Дом был большой, старинный, и Левин, хотя жил один, но топил и занимал весь дом. Он знал, что это было глупо, знал, что это даже нехорошо и противно его теперешним новым планам, но дом этот был целый мир для Левина. Это был мир, в котором жили и умерли его отец и мать. Они жили тою жизнью, которая для Левина казалась идеалом всякого совершенства и которую он мечтал возобновить с своею женой, с своею семьей.

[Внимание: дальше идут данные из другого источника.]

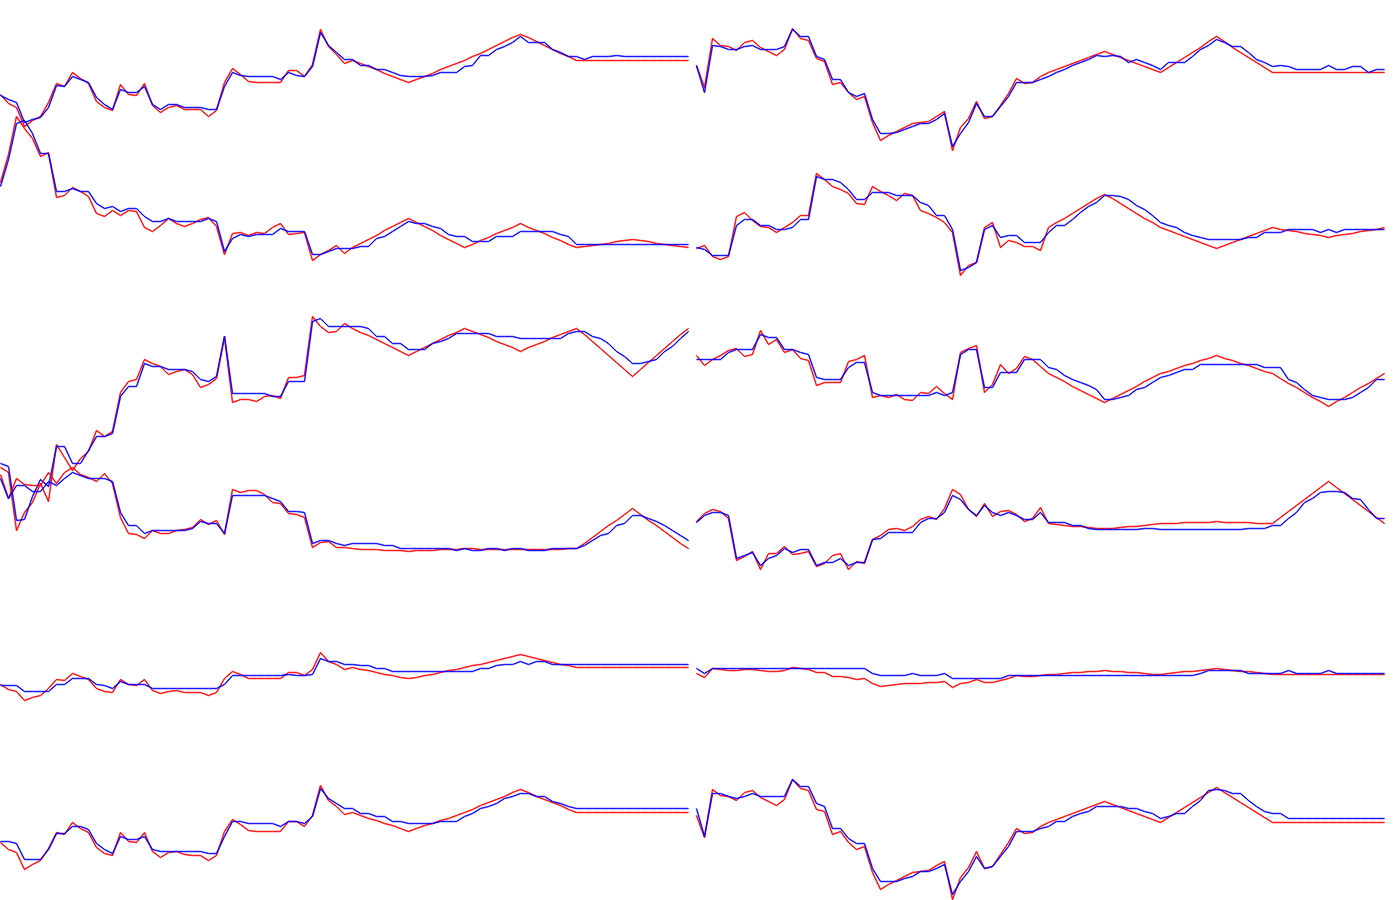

Левин едва помнил свою мать. Понятие о ней было для него священным воспоминанием, и будущая жена его должна была быть в его воображении повторением того прелестного, святого идеала женщины, каким была для него мать.
Любовь к женщине он не только не мог себе представить без брака, но он прежде представлял себе семью, а потом уже ту женщину, которая даст ему семью. Его понятия о женитьбе поэтому не были похожи на понятия большинства его знакомых, для которых женитьба была одним из многих общежитейских дел; для Левина это было главным делом жизни, от которого зависело все ее счастье. И теперь от этого нужно было отказаться!
Когда он вошел в маленькую гостиную, где всегда пил чай, и уселся в своем кресле с книгою, а Агафья Михайловна принесла ему чаю и со своим обычным: «А я сяду, батюшка», села на стул у окна, он почувствовал что, как ни странно это было, он не расстался с своим мечтами и что он без них жить не может. С ней ли, с другою ли, но это будет. Он читал книгу, думал о том, что читал, останавливаясь, чтобы слушать Агафью Михайловну, которая без устали болтала; и вместе с тем разные картины хозяйства и будущей семейной жизни без связи представлялись его воображению. Он чувствовал, что в глубине его души что-то устанавливалось, умерялось и укладывалось.
Он слушал разговор Агафьи Михайловны о том, как Прохор бога забыл и на те деньги, что ему подарил Левин, чтобы лошадь купить, пьет без просыпу и жену избил до смерти; он слушал и читал книгу и вспоминал весь ход своих мыслей, возбужденных чтением. Это была книга Тиндаля о теплоте. Он вспоминал свои осуждения Тиндалю за его самодовольство в ловкости производства опытов и за то, что ему недостает философского взгляда. И вдруг всплывала радостная мысль: «Через два года будут у меня в стаде две голландки, сама Пава еще может быть жива, двенадцать молодых Беркутовых дочерей, да подсыпать на казовый конец этих трех – чудо!» Он опять взялся за книгу.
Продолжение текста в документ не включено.